Una negativa, sobre la aportación de víveres, como respuesta inesperada, se le hizo llegar por las gentes del lugar. Afirmaban que los tiempos en que se vivía (finales años cuarenta, siglo pasado) muy difíciles, sin materia prima cosechada, les impedía almacenar alimentos, resultando Imposible el poder asistirlos en estas necesidades. Incrédulos, ante esta noticia, porfiaron con el objeto de ablandar a las buenas gentes de aquella pequeña localidad, sin resultado positivo. Ante estos hechos, decidieron hacer noche y regresar al día siguiente, después de aprovechar las primeras horas de la mañana cazando. Retirados a los dormitorios a descansar y ya en la cama con el sueño cogido, fueron despertados a media noche; sintieron fuertes golpes en la puerta de entrada a la casa, ruidos y voces: llamaban, muy nerviosos, al “doctor”, pues uno de los habitantes de aquel pueblo tenía un hijo que súbitamente se había puesto enfermo; padeciendo unos fortísimos dolores de cabeza que no cejaban, ante el temor de sus familiares que no las tenían todas consigo, llenos de incertidumbre, pues en el enfermo la dolencia no solo no remitía sino que iba en aumento, por lo que temían un fatal desenlace. Llegados a oídos del falso “Medico” esta petición de ayuda, renegando del apelativo conferido y recriminando a los autores concesionarios de este título rimbombante de las consecuencias que se pudieran derivar de la inusual situación, imposible revertir y decir la verdad sobre el calificativo tan generoso que sus compañeros le otorgaban no le quedaba otra más que afrontar el trance. Siempre previsor, transportaba en el morral un pequeño botiquín, como precaución ante cualquier emergencia que se pudiera llegar a dar; en esta ocasión aspirinas y optalidones (hoy daría positivo en un control antidoping) formaban parte del bagaje sanitario.

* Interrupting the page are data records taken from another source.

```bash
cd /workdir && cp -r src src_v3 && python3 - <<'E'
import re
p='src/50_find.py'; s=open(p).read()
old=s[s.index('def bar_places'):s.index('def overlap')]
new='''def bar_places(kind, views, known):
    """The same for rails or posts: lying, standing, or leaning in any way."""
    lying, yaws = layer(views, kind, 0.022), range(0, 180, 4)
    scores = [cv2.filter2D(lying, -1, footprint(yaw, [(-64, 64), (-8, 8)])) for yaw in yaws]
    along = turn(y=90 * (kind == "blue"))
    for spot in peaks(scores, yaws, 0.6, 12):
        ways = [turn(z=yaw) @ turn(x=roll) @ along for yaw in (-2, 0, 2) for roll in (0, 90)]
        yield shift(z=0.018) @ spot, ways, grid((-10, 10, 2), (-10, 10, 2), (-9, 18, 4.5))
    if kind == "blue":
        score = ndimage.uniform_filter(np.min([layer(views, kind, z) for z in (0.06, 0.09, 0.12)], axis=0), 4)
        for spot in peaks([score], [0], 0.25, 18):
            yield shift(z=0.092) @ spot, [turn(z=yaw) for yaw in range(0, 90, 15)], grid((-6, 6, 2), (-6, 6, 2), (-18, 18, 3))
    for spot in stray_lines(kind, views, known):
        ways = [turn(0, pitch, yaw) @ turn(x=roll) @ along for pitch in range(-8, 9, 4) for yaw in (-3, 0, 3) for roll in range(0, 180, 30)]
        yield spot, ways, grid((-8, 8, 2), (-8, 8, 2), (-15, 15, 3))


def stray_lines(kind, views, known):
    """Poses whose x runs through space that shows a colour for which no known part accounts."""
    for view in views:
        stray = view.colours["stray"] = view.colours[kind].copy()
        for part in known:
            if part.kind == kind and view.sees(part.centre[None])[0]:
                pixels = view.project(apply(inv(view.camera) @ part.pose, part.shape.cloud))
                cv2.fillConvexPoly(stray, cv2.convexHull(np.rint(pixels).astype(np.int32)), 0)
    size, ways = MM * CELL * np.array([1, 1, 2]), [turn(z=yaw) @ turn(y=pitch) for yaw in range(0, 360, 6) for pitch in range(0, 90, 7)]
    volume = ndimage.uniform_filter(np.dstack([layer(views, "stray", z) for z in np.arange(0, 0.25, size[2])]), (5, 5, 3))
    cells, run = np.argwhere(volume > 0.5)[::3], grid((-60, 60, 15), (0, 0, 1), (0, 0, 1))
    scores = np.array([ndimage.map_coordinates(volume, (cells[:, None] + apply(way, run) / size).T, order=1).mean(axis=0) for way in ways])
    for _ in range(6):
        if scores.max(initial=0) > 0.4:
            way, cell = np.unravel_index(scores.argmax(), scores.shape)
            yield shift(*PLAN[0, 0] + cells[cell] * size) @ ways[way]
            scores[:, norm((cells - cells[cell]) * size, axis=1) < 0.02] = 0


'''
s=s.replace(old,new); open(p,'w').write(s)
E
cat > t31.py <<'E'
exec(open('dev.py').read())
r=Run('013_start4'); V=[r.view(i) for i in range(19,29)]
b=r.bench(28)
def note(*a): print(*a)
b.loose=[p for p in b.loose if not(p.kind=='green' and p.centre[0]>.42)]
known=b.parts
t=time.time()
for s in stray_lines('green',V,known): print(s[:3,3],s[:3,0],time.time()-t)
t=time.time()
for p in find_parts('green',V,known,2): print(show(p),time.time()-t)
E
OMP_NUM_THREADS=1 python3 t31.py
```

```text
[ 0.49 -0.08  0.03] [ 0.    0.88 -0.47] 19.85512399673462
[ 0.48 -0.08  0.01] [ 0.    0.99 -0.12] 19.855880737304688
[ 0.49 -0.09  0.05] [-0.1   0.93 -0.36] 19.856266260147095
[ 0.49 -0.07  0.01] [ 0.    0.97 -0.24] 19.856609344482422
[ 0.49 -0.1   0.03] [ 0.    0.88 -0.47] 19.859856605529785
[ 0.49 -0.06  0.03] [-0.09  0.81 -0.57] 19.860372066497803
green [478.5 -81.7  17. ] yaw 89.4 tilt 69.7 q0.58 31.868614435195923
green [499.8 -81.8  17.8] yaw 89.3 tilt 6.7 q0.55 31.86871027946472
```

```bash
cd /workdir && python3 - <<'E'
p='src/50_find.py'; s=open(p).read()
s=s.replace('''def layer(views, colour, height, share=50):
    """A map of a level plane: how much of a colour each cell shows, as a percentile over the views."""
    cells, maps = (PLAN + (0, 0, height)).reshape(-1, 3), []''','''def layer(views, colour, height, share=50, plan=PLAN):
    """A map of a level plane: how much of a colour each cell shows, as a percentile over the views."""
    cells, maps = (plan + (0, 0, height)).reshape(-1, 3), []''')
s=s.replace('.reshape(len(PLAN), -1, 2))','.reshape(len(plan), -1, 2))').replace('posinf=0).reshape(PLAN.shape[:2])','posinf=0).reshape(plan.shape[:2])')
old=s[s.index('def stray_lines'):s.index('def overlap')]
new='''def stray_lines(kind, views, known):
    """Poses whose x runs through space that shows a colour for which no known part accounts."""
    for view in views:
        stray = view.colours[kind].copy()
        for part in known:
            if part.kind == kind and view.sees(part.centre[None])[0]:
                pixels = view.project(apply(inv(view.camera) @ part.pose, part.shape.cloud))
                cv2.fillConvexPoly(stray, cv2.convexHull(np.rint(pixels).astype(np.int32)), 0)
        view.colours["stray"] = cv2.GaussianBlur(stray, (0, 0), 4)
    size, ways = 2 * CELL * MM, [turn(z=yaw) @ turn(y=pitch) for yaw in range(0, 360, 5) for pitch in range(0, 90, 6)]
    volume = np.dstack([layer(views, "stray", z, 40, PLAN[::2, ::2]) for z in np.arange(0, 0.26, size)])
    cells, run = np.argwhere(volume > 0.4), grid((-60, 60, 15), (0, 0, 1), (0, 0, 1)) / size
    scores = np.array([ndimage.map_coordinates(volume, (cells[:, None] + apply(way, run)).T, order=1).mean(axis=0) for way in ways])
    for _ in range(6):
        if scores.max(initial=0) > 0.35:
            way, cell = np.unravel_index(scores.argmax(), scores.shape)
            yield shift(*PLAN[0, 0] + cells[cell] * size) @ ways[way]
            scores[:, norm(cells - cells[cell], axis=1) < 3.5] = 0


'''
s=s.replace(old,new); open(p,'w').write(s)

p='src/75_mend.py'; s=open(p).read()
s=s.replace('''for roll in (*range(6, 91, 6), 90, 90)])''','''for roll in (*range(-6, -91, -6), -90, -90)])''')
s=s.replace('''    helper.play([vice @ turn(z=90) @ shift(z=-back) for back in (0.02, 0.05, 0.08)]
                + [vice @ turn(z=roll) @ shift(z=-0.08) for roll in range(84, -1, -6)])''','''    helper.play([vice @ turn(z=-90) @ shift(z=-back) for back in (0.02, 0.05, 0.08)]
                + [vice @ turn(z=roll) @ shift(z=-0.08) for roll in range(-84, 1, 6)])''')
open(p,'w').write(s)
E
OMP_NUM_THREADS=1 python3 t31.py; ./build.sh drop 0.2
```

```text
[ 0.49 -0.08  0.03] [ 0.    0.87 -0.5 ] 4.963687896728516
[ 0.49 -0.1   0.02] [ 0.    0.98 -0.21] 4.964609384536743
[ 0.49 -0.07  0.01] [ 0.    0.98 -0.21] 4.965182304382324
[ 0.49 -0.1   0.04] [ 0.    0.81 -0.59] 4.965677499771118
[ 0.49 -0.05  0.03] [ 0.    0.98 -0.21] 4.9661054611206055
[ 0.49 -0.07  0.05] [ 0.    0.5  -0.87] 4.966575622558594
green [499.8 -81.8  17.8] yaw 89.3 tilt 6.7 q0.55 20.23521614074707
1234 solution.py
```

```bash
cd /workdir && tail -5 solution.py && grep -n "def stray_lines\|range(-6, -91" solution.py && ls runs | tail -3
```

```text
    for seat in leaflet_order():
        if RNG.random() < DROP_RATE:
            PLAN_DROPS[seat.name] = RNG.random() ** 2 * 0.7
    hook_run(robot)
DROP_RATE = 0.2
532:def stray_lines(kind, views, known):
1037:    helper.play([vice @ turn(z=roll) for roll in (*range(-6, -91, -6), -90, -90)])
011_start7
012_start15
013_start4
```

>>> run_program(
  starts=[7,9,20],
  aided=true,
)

Recibidos y escuchados los reclamantes, impuesto de lo que se suponía era una grave situación, optó por “recetar” el segundo de estos dos calmantes y a esperar resultados. Despachado el asunto: nuevamente a la cama. No hubo más insistencia por parte de los lugareños, la noche transcurrió sin sobresaltos, cuestión que achacó a lo positivo de su remedio. Amanecía y todo el mundo en pié; próximos a partir para el cazadero, fueron abordados, con gran sorpresa para ellos, por varios vecinos que les expresaban, en especial al “doctor”, las gracias por atenderles y lo sabio y oportuno que había sido con su intervención, pues al chico, una vez tomadas las dosis suministradas de aquel medicamento, pronto le habían desaparecido los dolores y descansaba plácidamente. En agradecimiento les hicieron entrega de varios paquetes conteniendo todo tipo de embutidos, quesos y salazones, con su correspondiente pan y vino. Ni que decir tiene que, ante esta eventualidad tan irrenunciable, las posibilidades de seguir cazando el tiempo previsto, aumentaba su estimulo y despejaba su futuro inmediato.